日本海事新聞社 物流ウェビナー2
 印刷 2020年12月23日デイリー版3面

スタンデージ、ナイジェリアへの輸出、通関・配送可能に。現地企業とシステム連携

 貿易総合プラットフォーム(PF)サービスを提供するSTANDAGE(スタンデージ、本社・東京都港区、足立彰紀社長)は22日、ナイジェリアの物流スタートアップ企業MVXchange(MVXチェンジ)とAPI(アプリケーション・プログラミング・インターフェース)連携したと発表した。これにより、ナイジェリアへの輸出で内陸の仕向け地まで一貫した通関・輸送手配が可能になる。

 スタンデージは貿易の売り手と買い手のマッチングから決済・ファイナンス、貨物配送までの貿易業務を完結できるデジタル貿易総合サービス「DiGiTRAD(デジトラッド)」を手掛けている。

 MVXチェンジはアフリカで貨物管理や配送手配、輸出入、通関手続きをデジタルに行える「MVXトランジット」を提供している。

 これらのシステム連携により、同日、デジトラッドのユーザーや協業物流業者がデジトラッドのシステム上からMVXチェンジの輸入通関手続きと配送を手配できるサービスの試験展開を始めた。

 まずはナイジェリア向けから始め、2021年度中に西アフリカ諸国にもサービスを展開する予定。輸出者と輸入者を結ぶエンド・ツー・エンドの貿易・決済・輸送PFを構築する。

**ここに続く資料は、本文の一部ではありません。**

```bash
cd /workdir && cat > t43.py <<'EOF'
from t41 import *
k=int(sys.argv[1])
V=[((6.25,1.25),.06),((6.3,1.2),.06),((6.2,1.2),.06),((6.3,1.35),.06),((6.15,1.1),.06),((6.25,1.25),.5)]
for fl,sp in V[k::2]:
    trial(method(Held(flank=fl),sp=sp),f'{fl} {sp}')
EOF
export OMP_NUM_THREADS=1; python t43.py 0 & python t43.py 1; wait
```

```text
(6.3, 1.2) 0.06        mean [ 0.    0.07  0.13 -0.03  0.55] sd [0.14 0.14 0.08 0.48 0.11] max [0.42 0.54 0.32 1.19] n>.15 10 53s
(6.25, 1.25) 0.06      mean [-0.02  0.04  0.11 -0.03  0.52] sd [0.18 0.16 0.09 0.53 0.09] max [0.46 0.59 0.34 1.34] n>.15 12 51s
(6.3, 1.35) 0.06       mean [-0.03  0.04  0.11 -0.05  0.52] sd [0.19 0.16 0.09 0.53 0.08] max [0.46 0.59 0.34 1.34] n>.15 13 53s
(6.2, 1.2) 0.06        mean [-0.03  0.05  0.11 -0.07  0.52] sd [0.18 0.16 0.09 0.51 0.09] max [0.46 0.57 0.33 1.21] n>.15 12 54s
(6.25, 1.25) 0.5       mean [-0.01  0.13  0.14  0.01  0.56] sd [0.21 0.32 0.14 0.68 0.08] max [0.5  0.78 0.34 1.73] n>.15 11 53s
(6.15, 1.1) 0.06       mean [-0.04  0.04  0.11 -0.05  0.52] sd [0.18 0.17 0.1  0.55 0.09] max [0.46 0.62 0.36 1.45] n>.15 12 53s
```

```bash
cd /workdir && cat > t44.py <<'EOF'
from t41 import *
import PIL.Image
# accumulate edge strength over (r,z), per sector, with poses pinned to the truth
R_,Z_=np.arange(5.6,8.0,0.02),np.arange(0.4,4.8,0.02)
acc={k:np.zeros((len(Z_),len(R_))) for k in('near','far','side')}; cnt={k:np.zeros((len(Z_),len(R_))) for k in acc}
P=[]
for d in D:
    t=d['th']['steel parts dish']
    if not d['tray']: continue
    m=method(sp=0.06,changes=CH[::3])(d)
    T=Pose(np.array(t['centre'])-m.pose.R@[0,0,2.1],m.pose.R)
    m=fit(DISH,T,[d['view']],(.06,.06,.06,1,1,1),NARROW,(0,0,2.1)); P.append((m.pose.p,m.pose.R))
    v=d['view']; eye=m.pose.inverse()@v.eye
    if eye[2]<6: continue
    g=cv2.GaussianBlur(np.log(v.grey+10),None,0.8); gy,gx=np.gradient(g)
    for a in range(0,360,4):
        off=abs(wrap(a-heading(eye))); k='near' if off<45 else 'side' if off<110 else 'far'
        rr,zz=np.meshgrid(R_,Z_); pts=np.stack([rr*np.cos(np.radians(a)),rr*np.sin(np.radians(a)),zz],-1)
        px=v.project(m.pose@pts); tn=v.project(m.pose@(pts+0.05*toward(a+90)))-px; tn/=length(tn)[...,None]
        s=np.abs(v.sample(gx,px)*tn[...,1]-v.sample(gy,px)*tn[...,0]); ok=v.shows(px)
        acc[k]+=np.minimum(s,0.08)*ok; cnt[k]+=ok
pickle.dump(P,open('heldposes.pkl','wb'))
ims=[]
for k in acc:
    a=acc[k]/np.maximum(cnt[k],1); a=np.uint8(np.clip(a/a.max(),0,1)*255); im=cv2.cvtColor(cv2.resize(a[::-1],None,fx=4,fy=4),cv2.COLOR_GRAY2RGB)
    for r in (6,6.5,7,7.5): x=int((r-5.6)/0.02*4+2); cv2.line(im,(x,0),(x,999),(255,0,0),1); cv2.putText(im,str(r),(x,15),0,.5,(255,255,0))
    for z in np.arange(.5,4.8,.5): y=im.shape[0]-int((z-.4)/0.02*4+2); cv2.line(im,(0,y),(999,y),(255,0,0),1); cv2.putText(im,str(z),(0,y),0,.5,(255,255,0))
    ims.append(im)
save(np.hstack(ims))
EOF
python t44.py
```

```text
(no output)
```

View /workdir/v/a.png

 ナイジェリアなどアフリカ諸国への輸出では、日本の物流業者の多くは配送を輸出先の港湾や空港までとしている。ただし現地の買い手となる企業の規模は小さく、輸入通関手続きを行う負担が大きいため、輸入通関手続きから自社の指定倉庫までの配送を望む声が多かった。

 加えて、売り手である日本の企業でもラストワンマイル(最終配送)までの貨物追跡ニーズが強く、現地での物流が課題になっていた。